Booming Tech Sector Needs Qualified Workers, Regional Infrastructure
By Liz Segrist | Share: Posted onThe local tech sector is growing –- and it's growing fast, according to seven tech executives speaking to about 400 attendees today at the Charleston Regional Business Journal's Power Breakfast.
The local tech sector currently employs 11,000 people and is expected add 8,000 more jobs over the next few years, said Chris Simpson, digital marketing director at Blue Ion. At the 14-person digital branding firm, every employee counts. Simpson said Charleston's quality-of-life factors do some of their recruiting for them –- like the job candidate from Nebraska who sent an email with a "Save me from the snow" subject line.
But a great city, warm weather and cool office space won't be enough to recruit 8,000 workers at the pace the jobs are being created, speakers said.
"Employees are being poached from all over and that didn't happen a few years ago. ... But instead of complaining, we can see it as very exciting," Simpson said. "It'll raise salaries, make companies compete harder and make us all ask: How do we make the region more appealing?"
For tech companies looking to recruit from other tech hubs like Seattle or San Francisco, the Charleston region needs more-affordable housing, better public transportation and a reliable bike lane system.
"Young, single, talented tech workers want to stay downtown. That's where the energy is. ... They don't want to be stuck on 26 driving in from Summerville because that's the only place they can afford to live," Simpson said.
Silicon Harbor has all the right ingredients at play to continue growing its tech sector –- such as quality of life, a clustering of tech companies and some available financing and incubators –- but more programmers, engineers and data scientists are needed.
More coding schools, an increase in engineering programs at higher education institutions and the integration of STEM subjects to students at an earlier age will all contribute to growing a tech workforce from within, speakers said.
The existing workforce partially originated from when some of the biggest current tech players gambled on putting their headquarters in Charleston in the '90s, paving the way for other startups, according to Sparc CEO Eric Bowman.
"We just hired 60 developers in 90 days," Bowman said of his software development firm, which services government and commercial sectors. "We never could have done that if it wasn't for Benefitfocus and Blackbaud. Those are the early guys who actually cut their teeth in this community. They are our tech heroes.
Growing sector
Coding schools, new startups, growing firms and tech conferences are putting Charleston's name on the national tech stage.
Stanfield Gray started Dig South, a South by Southwest-inspired annual event that hosted more than 200 speakers and around 5,000 attendees from around the country in April.
The tech-focused conference in downtown Charleston promotes Silicon Harbor, piques investors' interest in local startups and connects entrepreneurs.

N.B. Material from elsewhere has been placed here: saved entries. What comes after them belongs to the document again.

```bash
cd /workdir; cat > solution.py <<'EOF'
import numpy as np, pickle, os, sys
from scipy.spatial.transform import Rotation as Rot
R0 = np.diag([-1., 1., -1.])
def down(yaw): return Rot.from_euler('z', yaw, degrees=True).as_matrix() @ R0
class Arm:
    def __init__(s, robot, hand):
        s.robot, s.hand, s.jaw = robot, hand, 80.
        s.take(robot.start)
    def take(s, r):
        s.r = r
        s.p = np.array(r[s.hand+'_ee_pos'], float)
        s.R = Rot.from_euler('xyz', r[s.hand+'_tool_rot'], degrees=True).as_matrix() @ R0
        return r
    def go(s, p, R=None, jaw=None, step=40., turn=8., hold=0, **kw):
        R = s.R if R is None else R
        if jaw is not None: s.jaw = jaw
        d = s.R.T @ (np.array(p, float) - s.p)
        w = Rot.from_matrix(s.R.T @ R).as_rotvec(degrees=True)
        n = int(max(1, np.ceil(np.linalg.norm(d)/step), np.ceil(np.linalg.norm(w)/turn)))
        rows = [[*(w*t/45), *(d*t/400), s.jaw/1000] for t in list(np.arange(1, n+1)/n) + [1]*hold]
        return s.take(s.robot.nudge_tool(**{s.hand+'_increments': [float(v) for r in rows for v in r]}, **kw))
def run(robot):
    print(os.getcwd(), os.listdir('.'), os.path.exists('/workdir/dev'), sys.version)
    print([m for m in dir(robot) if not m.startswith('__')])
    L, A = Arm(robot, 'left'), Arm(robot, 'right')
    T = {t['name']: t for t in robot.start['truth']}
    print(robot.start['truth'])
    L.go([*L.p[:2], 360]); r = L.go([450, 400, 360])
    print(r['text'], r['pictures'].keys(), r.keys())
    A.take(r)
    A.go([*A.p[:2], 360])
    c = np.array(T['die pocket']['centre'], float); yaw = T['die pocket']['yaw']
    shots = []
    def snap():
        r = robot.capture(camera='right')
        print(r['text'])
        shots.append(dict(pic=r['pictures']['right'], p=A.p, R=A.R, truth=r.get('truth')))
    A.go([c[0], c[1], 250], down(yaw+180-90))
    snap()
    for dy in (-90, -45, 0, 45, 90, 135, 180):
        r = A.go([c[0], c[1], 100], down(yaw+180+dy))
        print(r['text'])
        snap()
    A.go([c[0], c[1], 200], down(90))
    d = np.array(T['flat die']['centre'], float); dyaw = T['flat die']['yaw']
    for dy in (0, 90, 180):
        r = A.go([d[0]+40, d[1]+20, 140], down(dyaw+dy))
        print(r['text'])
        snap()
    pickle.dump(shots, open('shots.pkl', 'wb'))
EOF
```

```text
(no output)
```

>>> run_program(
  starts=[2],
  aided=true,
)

"Tech is the next economic renaissance for the Lowcountry. It's exciting that the next big idea could come out of a garage in Charleston," Gray said. "Let's prove that we can have homegrown, high-impact, scalable companies grow out of South Carolina."
SCRA CEO Bill Mahoney said the group's SC Launch program supports those homegrown, scalable companies,contributing more than $80 million to early stage high-tech companies since 2006.
John Osborne is also working to help local entrepreneurs take their viable business ideas from concept to revenue. He co-founded The Harbor Entrepreneur Center, which runs the 14-week Harbor Accelerator program that gives entrepreneurs free space in Mount Pleasant and pairs them with mentors for 14 weeks. The second cohort starts Monday.
Osborne challenged local companies to support the growing tech community by giving startups short-term contracts and real-world feedback.
"As a region, we need to collectively do this together. It's on us to continue to make this movement extremely real," Osborne said. "Get involved in the startup community and help us truly execute on Silicon Harbor."
Grier Allen of BoomTown talked about launching his software company with a small team in 2008. "It was probably the worst time to be starting a real estate tech company," Allen said, though the company now has 130 employees and more than 900 clients.
Allen has watched other companies grow at the same pace in recent years. Over the past decade, the region has expanded from a few startups to hundreds.
The Charleston Digital Corridor has played a huge role in that growth. The city-run, tech-focused economic development engine launched CodeCamp, which has taught nearly 500 students, and created the Flagship business incubator that house startups, many of which have now expanded into their own space.
Ernest Andrade, the corridor's executive director, is now working with the city to create a 10-acre tech district and to build the Flagship3 along Morrison Drive in downtown Charleston.